Capisco istantaneamente che per lei la mia relazione con Brenda, è stata un supplizio.
Giusto, ora, il suo disprezzo per me.
Mi alzo alle prime luci del giorno, attraverso il verde delicato del giardino.
Senza esitare metto in moto la Vespa, e mi allontano.
C‘è stato un combattimento che non mi aspettavo, sono distrutto.
Sono tanti anni che mi conosco, sopravviverò. Che vita era? Giorno e notte sopra un’autostrada.
Sono preoccupato, riuscirò a trovare un nuovo lavoro? Sono fuggito come un ladro.
Riconosco l’auto che quasi mi tampona, è la vecchia Wolksvagen di Gilda.

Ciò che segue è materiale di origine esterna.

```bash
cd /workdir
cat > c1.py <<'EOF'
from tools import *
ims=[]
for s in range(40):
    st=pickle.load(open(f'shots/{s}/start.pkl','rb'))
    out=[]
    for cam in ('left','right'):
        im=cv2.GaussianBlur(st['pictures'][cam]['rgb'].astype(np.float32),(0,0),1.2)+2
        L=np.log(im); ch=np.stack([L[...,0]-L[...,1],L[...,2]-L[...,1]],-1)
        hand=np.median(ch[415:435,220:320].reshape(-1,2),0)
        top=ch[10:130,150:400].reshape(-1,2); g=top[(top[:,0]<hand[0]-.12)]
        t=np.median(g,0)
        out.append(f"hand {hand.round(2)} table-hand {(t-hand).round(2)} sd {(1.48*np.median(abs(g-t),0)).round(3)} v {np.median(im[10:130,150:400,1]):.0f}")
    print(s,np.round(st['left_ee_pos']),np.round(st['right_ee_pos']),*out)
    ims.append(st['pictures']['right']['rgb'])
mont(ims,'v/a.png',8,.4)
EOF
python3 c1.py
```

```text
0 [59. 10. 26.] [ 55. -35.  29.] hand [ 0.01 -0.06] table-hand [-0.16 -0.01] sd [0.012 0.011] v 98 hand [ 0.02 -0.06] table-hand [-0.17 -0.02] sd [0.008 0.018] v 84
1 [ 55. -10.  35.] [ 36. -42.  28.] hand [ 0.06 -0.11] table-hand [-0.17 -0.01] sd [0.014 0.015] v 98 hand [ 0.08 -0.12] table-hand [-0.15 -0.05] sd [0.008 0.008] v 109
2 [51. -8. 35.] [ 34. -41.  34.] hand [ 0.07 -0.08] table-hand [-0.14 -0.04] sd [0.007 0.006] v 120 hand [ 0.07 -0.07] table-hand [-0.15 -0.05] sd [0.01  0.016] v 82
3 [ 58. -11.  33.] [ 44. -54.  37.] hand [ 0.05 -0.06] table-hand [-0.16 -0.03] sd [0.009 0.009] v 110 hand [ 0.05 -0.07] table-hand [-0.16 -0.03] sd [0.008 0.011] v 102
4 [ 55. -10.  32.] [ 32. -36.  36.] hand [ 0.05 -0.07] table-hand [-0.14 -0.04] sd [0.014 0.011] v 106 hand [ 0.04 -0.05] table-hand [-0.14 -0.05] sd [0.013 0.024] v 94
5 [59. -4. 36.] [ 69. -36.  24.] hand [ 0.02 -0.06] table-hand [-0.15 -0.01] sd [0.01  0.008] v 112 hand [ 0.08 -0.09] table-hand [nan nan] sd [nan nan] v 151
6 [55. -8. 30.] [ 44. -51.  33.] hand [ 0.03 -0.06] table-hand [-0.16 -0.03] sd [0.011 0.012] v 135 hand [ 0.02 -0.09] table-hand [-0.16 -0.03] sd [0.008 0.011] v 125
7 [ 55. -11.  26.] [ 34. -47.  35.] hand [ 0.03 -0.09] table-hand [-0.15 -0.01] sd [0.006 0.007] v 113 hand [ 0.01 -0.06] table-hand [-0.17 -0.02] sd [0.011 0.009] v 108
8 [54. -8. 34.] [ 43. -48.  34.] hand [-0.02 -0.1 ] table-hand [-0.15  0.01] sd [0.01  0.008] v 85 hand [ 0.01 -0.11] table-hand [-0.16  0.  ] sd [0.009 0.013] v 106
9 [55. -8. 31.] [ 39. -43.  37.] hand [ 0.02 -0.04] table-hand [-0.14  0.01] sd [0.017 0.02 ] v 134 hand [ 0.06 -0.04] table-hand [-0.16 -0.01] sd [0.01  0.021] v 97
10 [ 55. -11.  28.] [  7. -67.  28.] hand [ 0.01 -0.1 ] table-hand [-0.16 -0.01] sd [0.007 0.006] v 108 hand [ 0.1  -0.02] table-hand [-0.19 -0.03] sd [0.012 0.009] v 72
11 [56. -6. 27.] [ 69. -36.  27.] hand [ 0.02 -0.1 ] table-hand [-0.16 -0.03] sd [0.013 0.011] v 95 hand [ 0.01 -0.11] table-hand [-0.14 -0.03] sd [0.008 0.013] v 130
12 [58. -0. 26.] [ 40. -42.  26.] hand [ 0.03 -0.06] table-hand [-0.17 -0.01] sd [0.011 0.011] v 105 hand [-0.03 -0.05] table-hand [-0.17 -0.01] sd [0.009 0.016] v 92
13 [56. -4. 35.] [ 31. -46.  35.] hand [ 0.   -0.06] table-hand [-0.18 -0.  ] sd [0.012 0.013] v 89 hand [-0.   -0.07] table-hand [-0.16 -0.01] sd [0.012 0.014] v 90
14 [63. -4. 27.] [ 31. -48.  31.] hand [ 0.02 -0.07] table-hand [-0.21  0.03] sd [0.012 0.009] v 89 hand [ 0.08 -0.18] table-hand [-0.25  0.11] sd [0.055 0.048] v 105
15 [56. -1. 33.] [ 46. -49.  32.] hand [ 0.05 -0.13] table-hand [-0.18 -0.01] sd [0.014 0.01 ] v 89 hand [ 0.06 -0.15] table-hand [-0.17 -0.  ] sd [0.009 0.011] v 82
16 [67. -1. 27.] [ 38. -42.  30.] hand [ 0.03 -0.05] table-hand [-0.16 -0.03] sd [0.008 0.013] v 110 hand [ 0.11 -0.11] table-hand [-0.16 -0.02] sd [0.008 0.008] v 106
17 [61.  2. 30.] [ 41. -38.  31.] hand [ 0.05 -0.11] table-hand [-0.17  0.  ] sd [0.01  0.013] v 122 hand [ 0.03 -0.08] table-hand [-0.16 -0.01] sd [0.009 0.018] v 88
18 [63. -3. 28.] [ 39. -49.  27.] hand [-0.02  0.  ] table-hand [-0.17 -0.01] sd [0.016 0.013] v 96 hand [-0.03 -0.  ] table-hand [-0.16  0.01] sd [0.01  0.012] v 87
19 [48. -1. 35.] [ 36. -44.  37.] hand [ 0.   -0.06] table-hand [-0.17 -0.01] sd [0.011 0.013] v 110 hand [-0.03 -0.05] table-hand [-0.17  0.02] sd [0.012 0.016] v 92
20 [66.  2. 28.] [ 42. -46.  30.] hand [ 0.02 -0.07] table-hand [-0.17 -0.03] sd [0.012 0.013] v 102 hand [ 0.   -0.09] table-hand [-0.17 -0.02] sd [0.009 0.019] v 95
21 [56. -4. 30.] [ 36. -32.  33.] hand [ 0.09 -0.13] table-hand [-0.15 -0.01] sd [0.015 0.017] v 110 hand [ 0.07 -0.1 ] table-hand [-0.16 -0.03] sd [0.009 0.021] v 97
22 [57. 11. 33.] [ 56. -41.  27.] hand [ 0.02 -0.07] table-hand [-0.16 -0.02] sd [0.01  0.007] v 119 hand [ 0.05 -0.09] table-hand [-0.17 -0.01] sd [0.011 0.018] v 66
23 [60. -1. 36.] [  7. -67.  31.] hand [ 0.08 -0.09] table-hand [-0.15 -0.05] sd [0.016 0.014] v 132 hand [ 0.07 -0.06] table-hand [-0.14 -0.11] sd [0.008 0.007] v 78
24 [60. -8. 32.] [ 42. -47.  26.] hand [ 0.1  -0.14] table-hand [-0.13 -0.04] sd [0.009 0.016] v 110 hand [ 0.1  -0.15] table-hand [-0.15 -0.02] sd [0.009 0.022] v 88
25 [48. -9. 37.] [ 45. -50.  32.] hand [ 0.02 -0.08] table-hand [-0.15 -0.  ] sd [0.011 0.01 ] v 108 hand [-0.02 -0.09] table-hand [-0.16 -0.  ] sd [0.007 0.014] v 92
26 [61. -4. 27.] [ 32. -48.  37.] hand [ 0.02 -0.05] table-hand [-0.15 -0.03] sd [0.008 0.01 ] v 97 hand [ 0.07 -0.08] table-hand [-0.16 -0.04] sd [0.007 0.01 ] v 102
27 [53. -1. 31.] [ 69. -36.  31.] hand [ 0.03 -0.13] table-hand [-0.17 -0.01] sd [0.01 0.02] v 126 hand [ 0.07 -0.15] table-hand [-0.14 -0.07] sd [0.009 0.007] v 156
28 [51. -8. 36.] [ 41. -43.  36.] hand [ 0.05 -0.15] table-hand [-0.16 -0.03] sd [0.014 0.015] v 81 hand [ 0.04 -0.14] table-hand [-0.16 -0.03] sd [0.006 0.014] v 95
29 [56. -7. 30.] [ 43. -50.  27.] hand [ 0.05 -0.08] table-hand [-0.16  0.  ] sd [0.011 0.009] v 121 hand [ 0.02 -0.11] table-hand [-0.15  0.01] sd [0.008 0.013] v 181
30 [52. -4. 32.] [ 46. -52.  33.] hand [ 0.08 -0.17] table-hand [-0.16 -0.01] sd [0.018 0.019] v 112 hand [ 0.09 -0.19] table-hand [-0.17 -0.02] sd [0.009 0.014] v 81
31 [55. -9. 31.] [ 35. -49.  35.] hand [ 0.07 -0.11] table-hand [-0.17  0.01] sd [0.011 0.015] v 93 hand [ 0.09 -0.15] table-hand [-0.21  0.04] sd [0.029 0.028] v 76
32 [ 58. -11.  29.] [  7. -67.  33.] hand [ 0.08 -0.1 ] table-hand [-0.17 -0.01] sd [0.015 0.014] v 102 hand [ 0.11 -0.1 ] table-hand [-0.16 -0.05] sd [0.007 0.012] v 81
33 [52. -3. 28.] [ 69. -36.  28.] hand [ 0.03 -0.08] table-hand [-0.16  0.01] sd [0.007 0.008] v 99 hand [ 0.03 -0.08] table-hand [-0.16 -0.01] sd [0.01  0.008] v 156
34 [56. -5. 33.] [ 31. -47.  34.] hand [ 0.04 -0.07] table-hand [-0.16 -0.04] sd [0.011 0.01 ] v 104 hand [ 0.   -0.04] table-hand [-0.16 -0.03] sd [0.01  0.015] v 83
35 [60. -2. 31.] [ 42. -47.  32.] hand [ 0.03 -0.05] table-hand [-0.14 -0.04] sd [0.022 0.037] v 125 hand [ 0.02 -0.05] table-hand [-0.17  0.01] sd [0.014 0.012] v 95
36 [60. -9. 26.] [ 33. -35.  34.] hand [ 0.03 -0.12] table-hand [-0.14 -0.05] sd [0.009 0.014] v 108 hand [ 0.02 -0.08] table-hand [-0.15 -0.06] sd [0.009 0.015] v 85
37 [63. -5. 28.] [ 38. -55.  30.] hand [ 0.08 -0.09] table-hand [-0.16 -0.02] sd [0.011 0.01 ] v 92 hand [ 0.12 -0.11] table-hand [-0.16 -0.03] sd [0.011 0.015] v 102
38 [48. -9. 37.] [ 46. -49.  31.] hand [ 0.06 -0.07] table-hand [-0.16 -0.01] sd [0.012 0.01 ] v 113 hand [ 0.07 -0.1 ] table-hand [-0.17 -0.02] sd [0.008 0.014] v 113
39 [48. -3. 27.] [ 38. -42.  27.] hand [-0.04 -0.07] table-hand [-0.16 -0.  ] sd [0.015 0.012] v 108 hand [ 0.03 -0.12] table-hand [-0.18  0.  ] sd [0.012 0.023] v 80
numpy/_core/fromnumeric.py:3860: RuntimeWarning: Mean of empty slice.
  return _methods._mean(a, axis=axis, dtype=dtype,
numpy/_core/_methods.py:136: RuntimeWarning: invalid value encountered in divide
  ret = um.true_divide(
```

Mi fa segno di fermarmi nella prima piazzola. Ha il solito tailleur, e il trucco spalmato sul volto.
- Sono stata nella tua camera, - hai lasciato tutto lì, - ma sei scemo?
- Mi sono sentito disprezzato.
- Disprezzato da chi? Quelle quattro teste di cavolo? Quelli ce l’hanno con me , tu che c’entri?
Non ha rabbia, la rabbia sta solo sul mio versante, il suo è dolore puro.
Gilda è proprio una bella persona, e lo scopro solo adesso.
- Dai torna indietro, strapperò le tue dimissioni, sistemeremo tutto.
- No Gilda, non torno indietro. Gli abiti verrò a prenderli tra qualche giorno, i miei dipinti puoi tenerli tu,
sei la donna migliore di quel posto.
- Che me ne faccio di essere la migliore? - Che me ne faccio?
L a stringo a me, la sindone del suo volto resta appiccicata sul mio.
- Chiamami, devi avere la liquidazione, e tutto il resto.
Il pianto ha riempito i solchi profondi del suo viso, non so come, ma cercherò di ricompensare
questo affetto che non mi aspettavo così forte, che somiglia più a quello di una parente stretta,
a quello di una madre.
Mentre un volo di cornacchie sega l’orizzonte, e il risucchio di un Tir quasi mi sdraia, la mia Vespa riparte.
Torno nella mia città, dove dovrebbe stare Teresa, ora dobbiamo vedercela tra di noi, sono passati almeno
tre anni senza alcun tipo di comunicazione. Finita una sofferenza ne trovo subito un’ altra.
La chiamo al telefono, le accenno parte della mia storia recente. Voglio il suo punto di vista,
soprattutto per capire se sono stato uno stupido. Non ho detto proprio così.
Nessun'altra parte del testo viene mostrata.